As we continue to enjoy the hype around the ‘Platinum Age’ of television, it remains a medium that Apple continues to fundamentally misunderstand. This has handicapped its ability to get any foothold in the world’s most dominant medium, let alone innovate.
So long as Apple execs continue to believe – as Tim Cook has claimed – that broadcast television is somehow ‘broken’ and they are here to fix it, they completely ignore what makes television strong in the first place.
Rumours have abounded for many years that Apple would develop an actual TV screen, not just their underwhelming Apple TV boxes. That may now never happen.
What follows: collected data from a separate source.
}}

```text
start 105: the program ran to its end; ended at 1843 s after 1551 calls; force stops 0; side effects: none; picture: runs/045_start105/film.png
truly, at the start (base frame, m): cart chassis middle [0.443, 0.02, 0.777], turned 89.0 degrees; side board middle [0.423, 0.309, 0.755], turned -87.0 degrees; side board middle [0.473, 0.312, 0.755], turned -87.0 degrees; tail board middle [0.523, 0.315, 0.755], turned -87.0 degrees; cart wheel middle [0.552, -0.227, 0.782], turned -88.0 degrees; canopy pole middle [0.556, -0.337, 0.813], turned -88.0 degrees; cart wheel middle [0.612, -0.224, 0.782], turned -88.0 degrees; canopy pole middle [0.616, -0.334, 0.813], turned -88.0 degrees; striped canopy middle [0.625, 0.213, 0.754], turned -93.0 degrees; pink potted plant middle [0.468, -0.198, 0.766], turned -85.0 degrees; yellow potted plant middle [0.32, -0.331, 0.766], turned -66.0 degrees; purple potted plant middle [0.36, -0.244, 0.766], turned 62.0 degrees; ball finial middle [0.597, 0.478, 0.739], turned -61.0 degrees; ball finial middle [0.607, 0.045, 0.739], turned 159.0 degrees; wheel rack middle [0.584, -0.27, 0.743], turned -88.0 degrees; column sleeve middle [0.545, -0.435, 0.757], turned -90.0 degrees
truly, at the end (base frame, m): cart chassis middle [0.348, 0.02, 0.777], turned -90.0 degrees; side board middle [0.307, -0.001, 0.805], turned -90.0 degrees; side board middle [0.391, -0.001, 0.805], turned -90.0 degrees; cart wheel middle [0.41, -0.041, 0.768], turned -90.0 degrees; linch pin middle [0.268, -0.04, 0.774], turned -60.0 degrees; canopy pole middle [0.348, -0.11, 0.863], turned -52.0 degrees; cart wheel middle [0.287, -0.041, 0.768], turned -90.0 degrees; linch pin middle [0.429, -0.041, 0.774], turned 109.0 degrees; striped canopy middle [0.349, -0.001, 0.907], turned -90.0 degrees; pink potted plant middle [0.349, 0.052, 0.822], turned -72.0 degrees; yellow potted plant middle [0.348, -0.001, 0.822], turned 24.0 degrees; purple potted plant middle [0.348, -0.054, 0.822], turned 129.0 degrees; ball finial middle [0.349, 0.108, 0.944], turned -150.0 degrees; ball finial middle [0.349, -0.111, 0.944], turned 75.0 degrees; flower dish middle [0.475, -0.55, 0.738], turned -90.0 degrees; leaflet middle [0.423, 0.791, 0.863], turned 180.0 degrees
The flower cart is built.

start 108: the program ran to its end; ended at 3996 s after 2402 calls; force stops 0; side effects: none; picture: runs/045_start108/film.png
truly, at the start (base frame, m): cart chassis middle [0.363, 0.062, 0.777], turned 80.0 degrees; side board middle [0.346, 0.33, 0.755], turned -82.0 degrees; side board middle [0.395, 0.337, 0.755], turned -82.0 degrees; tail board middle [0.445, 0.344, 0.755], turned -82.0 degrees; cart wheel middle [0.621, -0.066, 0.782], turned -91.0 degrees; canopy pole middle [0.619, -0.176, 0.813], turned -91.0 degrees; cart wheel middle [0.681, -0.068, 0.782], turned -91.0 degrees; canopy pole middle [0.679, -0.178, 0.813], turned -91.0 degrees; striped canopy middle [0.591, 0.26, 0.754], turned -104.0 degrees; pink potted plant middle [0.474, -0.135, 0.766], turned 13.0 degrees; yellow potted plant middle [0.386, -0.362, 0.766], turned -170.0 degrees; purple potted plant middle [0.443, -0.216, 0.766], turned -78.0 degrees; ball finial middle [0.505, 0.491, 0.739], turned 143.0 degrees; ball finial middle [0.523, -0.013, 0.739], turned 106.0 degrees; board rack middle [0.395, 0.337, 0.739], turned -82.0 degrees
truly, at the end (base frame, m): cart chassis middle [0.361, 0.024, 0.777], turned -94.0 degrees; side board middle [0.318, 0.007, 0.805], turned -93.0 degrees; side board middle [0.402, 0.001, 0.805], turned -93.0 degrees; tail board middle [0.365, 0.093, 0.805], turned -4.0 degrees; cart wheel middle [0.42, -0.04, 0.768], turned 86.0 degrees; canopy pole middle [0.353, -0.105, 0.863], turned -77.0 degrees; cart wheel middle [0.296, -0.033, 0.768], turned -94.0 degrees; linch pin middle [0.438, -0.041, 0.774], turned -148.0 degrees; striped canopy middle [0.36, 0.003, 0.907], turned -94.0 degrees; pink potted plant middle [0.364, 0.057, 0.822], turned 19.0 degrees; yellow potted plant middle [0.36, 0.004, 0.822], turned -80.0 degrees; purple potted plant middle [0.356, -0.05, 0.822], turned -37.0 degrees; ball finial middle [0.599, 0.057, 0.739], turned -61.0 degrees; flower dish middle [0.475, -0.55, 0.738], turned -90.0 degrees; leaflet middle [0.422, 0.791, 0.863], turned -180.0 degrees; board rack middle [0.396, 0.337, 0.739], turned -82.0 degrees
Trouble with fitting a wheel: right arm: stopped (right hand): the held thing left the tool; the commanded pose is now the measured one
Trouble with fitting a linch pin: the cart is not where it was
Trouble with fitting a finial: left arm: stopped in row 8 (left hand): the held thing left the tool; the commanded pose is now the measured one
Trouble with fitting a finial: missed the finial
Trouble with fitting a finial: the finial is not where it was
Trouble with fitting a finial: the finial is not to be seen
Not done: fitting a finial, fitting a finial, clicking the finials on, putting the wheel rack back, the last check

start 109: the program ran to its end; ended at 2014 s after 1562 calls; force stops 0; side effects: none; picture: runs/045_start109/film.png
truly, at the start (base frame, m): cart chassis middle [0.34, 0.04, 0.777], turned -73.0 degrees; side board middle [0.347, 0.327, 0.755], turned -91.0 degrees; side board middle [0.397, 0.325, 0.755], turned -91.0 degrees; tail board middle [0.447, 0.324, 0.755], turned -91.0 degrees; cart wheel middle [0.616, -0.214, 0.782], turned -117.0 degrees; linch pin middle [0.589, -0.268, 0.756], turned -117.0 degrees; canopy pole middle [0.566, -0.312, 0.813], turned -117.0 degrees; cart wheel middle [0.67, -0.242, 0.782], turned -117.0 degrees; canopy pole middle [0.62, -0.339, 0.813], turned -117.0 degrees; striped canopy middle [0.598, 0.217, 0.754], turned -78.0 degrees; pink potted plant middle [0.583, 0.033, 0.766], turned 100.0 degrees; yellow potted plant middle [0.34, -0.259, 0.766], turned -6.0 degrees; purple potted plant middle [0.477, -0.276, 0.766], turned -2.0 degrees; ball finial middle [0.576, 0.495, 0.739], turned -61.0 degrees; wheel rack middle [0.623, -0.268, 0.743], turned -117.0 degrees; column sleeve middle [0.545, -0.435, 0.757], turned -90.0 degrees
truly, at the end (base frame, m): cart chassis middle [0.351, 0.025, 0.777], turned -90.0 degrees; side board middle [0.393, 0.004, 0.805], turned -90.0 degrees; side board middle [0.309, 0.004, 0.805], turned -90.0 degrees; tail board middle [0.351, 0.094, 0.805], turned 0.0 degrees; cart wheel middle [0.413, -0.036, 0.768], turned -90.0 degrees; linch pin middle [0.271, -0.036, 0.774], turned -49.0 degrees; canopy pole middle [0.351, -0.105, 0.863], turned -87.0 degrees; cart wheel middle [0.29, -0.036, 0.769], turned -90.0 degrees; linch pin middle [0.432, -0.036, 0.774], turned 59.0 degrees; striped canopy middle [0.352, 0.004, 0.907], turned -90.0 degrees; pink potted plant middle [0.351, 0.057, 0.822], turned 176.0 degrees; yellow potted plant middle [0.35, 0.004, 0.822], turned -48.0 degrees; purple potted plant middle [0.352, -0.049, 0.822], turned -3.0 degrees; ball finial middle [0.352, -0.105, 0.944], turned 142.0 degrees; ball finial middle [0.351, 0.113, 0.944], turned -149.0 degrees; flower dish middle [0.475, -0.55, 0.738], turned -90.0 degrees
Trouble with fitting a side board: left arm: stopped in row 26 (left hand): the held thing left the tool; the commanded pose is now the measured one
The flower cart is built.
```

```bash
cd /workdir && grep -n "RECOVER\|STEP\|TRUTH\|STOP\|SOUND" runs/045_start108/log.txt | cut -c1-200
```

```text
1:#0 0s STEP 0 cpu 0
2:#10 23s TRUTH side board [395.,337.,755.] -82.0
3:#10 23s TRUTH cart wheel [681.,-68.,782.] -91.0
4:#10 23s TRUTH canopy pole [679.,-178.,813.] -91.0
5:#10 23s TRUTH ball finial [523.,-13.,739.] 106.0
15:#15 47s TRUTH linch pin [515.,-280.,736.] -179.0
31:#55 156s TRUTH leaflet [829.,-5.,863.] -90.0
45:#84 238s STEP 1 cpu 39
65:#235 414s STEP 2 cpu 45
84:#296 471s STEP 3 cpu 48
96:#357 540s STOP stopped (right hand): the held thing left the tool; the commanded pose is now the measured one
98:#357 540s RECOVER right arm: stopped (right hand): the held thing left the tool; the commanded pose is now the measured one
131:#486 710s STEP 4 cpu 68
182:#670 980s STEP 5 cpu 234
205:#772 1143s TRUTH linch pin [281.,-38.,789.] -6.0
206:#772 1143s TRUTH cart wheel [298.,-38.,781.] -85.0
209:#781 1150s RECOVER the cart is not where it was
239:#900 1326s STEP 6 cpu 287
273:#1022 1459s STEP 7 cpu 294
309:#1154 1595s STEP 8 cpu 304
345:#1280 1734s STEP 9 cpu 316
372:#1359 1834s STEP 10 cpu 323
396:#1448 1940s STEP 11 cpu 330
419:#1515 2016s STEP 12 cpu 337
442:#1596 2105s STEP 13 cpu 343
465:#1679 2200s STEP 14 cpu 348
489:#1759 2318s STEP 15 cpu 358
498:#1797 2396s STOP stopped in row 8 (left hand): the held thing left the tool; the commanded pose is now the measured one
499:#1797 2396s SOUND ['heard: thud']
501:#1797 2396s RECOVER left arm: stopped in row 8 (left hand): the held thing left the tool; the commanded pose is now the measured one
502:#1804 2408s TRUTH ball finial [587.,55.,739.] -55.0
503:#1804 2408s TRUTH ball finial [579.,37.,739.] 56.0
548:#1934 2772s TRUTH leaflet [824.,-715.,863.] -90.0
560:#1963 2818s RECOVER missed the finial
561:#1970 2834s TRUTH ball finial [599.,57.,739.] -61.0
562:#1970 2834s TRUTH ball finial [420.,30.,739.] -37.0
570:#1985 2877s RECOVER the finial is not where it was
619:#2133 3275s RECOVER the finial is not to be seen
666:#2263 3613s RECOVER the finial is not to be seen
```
A decade ago, Apple could well have revolutionised TV sets and made a game-changing play, as they did with mobile devices. However, TV set design has evolved to the point that it’s hard to see what Apple could improve to justify the inevitable high price point.
So Apple is left trumpeting the upgrading of Apple TV boxes to 4K. Once again, catching up rather than innovating.
The final problem for Apple when it comes to media is fundamentally a cultural one. Up to now Apple’s approach has been primarily about building a lucrative walled garden – their technology on their devices. Umberto Eco once compared Apple to the catholic church in terms of its belief in the one true way and the fidelity of its believers.
However, the direction of travel in media is now more towards hybrid services: Amazon Alexa imbedded in a Samsung TV, Netflix in a Virgin box, Spotify via an Amazon Echo. Culturally, that is not a world Apple is used to.
It may be that to continue to thrive, Apple will need to loosen up and acknowledge it can be a player in a hybrid world, as opposing to seek to replicate that world in parallel.
Apple may have reached the end of an era, but they have certainly regrouped before. I remain an Apple loyalist, largely as their products are so integrated it would take an immense amount of effort to transplant myself elsewhere – the digital equivalent of moving house.
This integration ensures the long term future of Apple. What is in doubt is their continued ability to actually lead the way, particularly in media.